Mitchell describes how residents wanted it to be a community space, and without the possibility of having people move back on the land permanently, the idea for a nature preserve was born.
“The idea was to give something back to the community,” Mitchell said.
And that they did. After nearly two decades of clean up and restoration, a myriad of six different habitats and seven miles of public-use trails cover the former production site, along with one of the largest man-made wetlands in Ohio. The preserve has become extremely popular with birders, as the variety of habitats attracts an abundance of species, including some that are rare to southwest Ohio.
Yet, behind the restored landscape, there are still harsh reminders of the past. A raised mound that is closed off to the public houses deadly levels of radioactive waste, sealed up and buried underground. There is still a uranium plume in the Great Miami Aquifer, which supplies much of Southwest Ohio. The DOE has contained the plume, however, and chemically treats the contaminated water before it is discharged back into the Great Miami River.
Overseeing all of this is the DOE and Ohio EPA, a key component in the increased transparency that was so important to Ross residents. Even today, monitoring occurs daily, and untreated groundwater contamination levels are not expected to reach drinking quality standards until 2045. Fernald still echoes the scars of its past, and maintaining two vastly different worlds is a challenge, but it has been successful so far.

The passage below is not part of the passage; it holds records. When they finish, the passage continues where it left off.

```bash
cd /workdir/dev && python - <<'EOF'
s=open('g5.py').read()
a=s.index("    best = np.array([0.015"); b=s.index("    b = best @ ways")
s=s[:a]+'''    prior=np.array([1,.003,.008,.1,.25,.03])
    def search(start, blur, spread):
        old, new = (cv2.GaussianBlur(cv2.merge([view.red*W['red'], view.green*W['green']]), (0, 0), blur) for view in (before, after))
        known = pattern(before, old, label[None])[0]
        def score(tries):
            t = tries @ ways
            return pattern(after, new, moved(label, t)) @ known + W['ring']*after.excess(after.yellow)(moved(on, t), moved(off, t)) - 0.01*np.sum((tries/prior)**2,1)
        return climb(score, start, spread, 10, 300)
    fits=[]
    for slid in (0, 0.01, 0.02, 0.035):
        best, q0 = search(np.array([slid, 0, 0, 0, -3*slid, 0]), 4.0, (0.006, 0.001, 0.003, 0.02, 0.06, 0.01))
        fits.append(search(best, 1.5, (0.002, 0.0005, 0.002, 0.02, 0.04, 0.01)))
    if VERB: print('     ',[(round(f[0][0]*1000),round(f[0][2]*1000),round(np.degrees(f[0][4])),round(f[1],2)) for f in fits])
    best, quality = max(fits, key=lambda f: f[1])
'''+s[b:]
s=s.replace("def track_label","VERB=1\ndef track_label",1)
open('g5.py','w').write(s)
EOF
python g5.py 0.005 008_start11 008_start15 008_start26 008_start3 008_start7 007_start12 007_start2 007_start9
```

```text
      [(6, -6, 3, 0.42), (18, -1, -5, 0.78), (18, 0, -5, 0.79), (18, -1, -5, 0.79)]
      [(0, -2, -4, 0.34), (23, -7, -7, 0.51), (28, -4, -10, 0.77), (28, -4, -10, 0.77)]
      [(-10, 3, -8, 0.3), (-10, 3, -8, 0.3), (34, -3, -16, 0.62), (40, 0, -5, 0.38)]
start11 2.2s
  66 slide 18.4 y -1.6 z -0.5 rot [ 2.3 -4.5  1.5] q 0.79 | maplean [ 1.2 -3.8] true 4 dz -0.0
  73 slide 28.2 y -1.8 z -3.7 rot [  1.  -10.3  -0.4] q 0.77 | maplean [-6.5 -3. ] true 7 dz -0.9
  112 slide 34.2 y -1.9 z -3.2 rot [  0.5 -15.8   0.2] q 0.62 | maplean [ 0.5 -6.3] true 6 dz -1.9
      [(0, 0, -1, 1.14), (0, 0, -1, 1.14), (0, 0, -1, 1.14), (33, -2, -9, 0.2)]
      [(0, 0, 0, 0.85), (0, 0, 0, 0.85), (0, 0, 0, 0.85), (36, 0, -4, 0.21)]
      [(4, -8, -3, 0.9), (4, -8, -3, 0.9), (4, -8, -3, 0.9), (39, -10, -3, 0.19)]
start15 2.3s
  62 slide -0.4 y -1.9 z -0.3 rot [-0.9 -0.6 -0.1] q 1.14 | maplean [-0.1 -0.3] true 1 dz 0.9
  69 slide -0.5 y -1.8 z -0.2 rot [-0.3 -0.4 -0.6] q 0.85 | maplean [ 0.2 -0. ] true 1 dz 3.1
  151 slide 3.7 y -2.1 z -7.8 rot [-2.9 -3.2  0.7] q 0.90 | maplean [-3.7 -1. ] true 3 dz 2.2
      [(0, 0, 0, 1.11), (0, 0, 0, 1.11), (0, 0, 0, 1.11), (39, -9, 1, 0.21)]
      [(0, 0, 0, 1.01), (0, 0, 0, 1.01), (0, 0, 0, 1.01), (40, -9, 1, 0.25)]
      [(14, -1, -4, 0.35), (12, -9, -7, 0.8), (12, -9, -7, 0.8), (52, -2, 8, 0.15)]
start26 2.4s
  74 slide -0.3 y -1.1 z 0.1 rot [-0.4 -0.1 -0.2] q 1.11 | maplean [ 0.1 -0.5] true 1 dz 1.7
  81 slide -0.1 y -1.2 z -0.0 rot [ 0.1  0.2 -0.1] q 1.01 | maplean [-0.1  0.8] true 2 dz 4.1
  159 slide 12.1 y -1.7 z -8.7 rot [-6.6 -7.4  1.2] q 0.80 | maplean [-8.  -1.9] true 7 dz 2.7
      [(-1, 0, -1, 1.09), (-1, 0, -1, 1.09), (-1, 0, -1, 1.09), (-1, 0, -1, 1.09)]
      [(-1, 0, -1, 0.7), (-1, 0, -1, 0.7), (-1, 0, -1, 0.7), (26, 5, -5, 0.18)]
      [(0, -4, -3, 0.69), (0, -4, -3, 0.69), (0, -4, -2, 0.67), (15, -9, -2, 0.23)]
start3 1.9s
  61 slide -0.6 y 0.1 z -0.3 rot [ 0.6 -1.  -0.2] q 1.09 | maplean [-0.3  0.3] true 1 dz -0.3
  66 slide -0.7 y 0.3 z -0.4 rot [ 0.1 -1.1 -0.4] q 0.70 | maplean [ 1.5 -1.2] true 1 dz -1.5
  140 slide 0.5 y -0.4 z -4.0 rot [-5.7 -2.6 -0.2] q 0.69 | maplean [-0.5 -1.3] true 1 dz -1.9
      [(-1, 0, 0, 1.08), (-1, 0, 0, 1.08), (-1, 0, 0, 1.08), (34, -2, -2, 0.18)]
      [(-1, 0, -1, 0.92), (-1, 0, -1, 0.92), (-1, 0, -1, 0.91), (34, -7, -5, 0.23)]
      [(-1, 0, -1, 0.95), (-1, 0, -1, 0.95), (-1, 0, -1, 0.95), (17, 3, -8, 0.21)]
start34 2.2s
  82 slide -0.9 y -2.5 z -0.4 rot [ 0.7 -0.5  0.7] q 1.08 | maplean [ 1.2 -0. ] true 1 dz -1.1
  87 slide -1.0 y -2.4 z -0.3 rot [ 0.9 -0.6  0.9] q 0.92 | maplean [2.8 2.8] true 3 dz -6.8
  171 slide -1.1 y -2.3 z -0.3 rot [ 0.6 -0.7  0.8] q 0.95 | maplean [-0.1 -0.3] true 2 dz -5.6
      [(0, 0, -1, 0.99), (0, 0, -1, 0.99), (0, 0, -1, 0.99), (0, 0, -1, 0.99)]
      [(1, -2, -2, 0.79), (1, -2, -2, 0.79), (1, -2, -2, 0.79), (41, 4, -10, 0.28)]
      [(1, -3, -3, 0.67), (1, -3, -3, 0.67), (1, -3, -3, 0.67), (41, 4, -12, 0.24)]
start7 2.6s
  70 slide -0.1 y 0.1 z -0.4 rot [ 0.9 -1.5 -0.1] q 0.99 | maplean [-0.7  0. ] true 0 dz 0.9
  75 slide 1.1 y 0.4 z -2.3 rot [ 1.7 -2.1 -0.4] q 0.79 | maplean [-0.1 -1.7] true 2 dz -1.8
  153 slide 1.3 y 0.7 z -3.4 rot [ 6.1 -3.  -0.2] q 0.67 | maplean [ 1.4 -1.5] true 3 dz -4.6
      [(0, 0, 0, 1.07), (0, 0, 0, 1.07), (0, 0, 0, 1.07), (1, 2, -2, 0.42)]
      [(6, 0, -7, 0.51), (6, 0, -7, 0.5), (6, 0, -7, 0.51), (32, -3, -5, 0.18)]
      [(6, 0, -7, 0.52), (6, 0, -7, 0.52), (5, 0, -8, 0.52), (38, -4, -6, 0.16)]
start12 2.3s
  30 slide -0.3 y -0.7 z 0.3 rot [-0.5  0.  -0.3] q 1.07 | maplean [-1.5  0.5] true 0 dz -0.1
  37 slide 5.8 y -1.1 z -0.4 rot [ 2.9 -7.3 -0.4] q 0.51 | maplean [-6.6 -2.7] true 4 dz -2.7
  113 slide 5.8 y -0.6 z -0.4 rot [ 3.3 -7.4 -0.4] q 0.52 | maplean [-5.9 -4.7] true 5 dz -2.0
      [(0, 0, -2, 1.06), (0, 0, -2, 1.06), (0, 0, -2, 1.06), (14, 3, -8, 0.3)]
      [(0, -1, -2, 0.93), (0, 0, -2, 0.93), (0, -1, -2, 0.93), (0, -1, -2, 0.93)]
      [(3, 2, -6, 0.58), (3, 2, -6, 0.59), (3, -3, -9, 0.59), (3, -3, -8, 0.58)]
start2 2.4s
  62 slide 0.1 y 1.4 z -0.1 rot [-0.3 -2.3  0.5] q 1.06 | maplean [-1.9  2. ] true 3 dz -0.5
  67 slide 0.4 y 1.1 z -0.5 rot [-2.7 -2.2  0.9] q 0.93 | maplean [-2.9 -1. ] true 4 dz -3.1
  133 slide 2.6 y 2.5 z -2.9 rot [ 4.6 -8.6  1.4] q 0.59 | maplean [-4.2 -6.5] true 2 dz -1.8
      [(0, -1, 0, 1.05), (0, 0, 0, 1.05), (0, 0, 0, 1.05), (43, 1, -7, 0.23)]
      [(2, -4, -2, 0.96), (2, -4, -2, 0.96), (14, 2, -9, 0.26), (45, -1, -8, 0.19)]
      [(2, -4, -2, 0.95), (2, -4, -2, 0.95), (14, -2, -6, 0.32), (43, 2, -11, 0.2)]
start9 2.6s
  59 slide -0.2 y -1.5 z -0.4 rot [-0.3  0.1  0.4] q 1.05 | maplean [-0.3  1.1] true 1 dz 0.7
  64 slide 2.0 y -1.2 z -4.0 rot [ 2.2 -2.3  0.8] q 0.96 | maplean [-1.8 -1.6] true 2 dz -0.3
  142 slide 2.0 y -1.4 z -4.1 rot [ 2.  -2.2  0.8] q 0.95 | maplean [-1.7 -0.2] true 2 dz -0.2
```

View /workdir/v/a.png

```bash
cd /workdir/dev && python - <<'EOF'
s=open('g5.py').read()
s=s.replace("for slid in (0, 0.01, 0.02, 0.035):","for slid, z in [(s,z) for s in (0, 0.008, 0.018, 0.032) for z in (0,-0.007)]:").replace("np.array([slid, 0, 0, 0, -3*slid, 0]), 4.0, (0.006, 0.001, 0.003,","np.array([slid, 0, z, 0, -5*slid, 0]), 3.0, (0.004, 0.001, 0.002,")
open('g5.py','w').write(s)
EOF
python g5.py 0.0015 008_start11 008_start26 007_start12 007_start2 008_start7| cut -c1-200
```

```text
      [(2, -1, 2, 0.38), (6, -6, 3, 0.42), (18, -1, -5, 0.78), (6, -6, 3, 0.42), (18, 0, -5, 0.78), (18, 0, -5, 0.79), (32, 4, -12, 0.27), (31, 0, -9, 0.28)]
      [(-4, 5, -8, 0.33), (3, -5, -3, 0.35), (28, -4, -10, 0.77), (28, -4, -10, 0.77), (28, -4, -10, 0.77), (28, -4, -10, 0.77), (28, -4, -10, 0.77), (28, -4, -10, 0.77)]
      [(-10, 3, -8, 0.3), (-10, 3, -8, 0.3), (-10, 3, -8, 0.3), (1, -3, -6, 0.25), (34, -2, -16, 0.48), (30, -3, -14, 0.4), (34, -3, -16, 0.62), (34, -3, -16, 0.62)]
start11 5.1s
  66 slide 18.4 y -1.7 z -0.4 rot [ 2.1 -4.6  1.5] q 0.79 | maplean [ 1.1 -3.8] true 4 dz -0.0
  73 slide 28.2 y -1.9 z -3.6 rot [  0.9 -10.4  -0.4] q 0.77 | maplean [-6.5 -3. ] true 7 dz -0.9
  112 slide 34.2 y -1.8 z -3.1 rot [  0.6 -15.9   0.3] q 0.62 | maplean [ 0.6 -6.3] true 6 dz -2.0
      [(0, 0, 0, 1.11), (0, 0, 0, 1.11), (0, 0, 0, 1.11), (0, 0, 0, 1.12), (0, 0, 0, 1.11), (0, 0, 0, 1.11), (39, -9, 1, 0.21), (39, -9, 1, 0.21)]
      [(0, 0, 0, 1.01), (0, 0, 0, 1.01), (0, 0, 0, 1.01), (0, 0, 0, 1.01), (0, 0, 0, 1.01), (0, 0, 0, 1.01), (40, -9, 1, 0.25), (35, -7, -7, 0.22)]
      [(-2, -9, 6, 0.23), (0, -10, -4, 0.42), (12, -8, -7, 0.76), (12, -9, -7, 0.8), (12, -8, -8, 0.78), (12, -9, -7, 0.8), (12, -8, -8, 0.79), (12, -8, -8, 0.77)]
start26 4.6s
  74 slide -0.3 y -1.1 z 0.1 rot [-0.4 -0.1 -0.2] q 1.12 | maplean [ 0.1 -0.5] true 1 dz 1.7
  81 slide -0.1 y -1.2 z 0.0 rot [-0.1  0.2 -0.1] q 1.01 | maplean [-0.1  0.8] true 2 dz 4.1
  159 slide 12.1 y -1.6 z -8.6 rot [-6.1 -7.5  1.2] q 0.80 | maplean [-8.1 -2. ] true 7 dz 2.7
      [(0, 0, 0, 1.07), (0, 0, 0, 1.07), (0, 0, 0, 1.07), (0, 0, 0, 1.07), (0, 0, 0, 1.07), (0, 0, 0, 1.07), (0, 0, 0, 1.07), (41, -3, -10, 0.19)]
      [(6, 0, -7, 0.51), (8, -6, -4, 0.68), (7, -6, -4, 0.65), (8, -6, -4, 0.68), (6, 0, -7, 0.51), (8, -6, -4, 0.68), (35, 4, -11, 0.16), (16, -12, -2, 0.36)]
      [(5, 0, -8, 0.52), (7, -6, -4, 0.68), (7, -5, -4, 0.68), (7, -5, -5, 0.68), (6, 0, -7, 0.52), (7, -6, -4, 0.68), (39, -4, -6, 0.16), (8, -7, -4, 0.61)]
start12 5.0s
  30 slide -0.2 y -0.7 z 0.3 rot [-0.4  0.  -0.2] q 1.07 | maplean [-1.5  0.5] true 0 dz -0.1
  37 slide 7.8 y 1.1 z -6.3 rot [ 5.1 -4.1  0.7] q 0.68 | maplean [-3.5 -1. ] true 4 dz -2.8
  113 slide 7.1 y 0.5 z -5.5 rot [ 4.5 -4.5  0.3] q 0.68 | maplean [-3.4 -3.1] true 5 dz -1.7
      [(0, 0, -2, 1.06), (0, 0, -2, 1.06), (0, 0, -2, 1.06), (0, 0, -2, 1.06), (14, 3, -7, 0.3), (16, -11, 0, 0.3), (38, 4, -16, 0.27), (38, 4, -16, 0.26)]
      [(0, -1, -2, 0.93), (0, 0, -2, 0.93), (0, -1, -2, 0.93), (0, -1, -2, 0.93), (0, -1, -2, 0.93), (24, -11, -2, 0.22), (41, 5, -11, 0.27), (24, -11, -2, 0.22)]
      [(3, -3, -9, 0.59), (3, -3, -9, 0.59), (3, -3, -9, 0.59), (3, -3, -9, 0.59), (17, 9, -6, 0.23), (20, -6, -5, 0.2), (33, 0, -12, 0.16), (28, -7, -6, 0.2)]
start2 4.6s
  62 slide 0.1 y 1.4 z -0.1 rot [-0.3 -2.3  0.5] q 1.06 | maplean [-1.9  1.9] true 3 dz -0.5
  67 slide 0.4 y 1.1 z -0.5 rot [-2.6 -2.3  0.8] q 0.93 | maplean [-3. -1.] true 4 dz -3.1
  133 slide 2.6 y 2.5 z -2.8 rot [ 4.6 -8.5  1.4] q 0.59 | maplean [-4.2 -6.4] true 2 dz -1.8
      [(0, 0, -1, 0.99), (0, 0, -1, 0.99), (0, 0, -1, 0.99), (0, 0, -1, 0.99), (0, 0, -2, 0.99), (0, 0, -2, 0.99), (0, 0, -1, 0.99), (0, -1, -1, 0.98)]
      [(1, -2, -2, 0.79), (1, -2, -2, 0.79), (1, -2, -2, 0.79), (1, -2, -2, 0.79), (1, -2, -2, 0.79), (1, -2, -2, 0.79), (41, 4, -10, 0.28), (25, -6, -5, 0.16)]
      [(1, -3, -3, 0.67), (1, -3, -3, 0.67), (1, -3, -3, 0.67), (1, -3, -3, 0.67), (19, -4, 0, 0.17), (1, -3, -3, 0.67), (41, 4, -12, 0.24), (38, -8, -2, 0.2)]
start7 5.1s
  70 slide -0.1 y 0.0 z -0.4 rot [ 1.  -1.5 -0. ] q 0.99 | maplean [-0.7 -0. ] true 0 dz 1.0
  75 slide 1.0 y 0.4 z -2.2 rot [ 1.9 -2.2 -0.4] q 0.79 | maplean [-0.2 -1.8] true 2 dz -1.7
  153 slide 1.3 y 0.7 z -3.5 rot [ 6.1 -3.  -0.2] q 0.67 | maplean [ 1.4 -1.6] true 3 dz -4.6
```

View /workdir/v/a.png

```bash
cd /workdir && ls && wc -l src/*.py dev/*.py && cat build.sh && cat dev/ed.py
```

“We have our ongoing operations, and having the public in areas where we have operations is a potential source of conflict,” said Zimmerman, who is the only federal employee at the site. “... We haven’t had too many issues with members of the public going off trail and affecting our operations, but it is a balance we have to strike.”
While Zimmerman sees the visibility of Fernald’s past as necessary to ensure it remains a safe and healthy site, he admits those who lived through its worst days view it differently. When Fernald showed what can happen when industrial sites have poor environmental regulation, people from Ross and the EPA fought tooth and nail to keep it in the public eye, ensuring that something would be done. Now, they fight to preserve its history, in the hope that nothing like it will happen again.
“How do you make sure no one forgets this site?” Mitchell questioned, who continued working at the Ohio EPA throughout the restoration process.
The repercussions from the plant still weigh on Ross, though. Crawford said that medical studies in the town revealed higher rates of breast, lung and kidney cancer, along with childhood developmental disorders. Zimmerman said that some Ross residents who lived with the towering silos and billowing smoke stacks still hold onto those memories, still wary of the people and the land that transformed their small town.
Yet, there were victories. Crawford won $78 million for her community, and a workers’ union won $14 million. The contamination is contained now, the visitors center promotes itself as a community asset and Ross stands as a testament to environmental advocacy.
Graham Mitchell took the first steps in admitting something was wrong. Leaders in the town and government stepped up to defend Ross residents. And Lisa Crawford fought so passionately for her community that it thrust her into a world of advocacy she would have never expected.
It brought her to D.C., to meeting President Bill Clinton, to countless national interviews and carrying the Olympic torch through Cincinnati. Yet, after all of it – all the lights, the anger, the work – she found herself back where it all began. Living the quiet life she had dreamed of in a small, resilient town: her kids grown, but her eyes ever watchful.
“When you don't pay attention anymore is when you get in trouble,” Crawford said. “It's my job. It's my lifelong job.”